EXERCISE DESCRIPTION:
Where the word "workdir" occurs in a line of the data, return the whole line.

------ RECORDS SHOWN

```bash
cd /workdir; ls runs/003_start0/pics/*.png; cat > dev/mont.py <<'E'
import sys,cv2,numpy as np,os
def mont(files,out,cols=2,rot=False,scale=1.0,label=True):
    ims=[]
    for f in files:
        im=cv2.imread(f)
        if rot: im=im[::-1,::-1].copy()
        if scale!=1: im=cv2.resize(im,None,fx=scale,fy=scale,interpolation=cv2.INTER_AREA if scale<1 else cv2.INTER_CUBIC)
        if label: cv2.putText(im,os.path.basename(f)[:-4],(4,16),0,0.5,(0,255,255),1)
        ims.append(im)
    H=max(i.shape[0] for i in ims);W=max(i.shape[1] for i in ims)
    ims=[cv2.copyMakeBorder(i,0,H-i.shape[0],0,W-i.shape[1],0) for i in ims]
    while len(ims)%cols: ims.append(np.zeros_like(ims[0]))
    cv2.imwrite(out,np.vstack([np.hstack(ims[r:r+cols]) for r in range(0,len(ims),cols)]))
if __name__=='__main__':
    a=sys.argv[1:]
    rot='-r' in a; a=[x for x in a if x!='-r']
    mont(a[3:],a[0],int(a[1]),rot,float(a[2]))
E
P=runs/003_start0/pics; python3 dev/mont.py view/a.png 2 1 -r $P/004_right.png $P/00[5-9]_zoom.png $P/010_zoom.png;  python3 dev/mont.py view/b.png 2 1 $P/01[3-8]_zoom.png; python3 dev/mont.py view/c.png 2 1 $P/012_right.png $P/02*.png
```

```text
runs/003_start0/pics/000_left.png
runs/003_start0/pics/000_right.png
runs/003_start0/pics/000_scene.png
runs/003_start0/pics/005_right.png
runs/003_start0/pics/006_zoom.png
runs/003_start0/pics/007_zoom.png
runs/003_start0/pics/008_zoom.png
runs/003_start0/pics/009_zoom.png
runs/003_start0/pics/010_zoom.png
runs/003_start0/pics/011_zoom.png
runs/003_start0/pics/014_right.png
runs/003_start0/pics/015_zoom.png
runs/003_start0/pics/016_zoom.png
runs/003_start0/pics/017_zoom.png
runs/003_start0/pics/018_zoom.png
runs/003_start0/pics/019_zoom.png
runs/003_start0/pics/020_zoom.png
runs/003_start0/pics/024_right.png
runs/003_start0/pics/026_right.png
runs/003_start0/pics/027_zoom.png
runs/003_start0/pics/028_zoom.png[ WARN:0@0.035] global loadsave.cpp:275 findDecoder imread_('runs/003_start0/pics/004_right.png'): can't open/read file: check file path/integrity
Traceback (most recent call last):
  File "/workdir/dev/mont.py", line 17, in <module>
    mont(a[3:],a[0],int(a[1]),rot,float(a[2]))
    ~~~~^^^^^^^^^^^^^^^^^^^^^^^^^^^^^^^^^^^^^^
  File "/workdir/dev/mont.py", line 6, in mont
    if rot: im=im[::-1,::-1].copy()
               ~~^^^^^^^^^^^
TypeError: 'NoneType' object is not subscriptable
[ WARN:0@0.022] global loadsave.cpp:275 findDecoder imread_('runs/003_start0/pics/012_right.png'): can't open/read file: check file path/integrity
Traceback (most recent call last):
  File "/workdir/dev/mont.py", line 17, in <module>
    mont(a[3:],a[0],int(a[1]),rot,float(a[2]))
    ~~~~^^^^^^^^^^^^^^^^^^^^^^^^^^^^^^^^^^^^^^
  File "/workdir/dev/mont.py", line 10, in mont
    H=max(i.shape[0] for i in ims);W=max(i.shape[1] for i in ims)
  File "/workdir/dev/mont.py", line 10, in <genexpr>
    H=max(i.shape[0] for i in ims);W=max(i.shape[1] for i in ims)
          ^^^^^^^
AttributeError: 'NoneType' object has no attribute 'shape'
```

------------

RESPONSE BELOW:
cd /workdir; ls runs/003_start0/pics/*.png; cat > dev/mont.py <<'E'
  File "/workdir/dev/mont.py", line 17, in <module>
  File "/workdir/dev/mont.py", line 6, in mont
  File "/workdir/dev/mont.py", line 17, in <module>
  File "/workdir/dev/mont.py", line 10, in mont
  File "/workdir/dev/mont.py", line 10, in <genexpr>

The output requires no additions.